Короче, здесь можно встретить самые необыкновенные скрещивания и комбинации — настоящее “искусство трансфигурации”, которое в предисловии к “Весёлой науке” и отождествляется собственно с философией: скажем, Гёте, заражённый Гёльдерлином, или Фридрих Альберт Ланге, автор “Истории материализма”, неожиданно соседствующий с изумительными росчерками чисто новалисовской фантазии.
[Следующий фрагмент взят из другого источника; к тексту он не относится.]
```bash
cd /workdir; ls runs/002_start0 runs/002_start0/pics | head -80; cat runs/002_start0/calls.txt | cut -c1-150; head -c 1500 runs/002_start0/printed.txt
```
Совершенно уникальные неожиданности по этой части ожидают читателя в “Весёлой науке”, этой, может быть, самой моцартовской книге в мире, написанной “на языке весеннего ветра”, без всякого сомнения, и на “птичьем языке”, — книге, редчайшим образом сочетающей в себе глубоко народную, местами даже мужицкую соль с истончённой delicatezza едва уловимых намёков и дуновений, как если бы именно на свирельном фоне пейзажей Клода Лоррена пришлось загулять волынке брейгелевских свадеб(См. Третье дополнение). Философу, воспитанному в строгих традициях теоретико-познавательной дисциплины, и в самом дурном сне не приснилось бы, что можно употребить в познание — дурачества и гримасничанье, стало быть, дурачась и гримасничая, — познавать, и причём познавать ту именно микрофизику проблем, которая, как оказалось, и не могла быть познана иначе. Надо представить себе ни больше ни меньше как моцартовского баловня, птичьего кавалера Папагено (в инсценировках “Весёлой науки” он частый затейник), интервьюируемого по части “морального”… Необычна уже сама увертюра к книге: “Шутка, хитрость и месть” — мастерский зингшпиль в 63 крохотных актах, настоящий шедевр дидактических капризов и притворствующих “моралите”, окунающий саму мораль в посвистывающую уленшпигелевскую стихию немецкого языка и демонстрирующий скандальное — на этот раз — рождениепародиииз духа музыки.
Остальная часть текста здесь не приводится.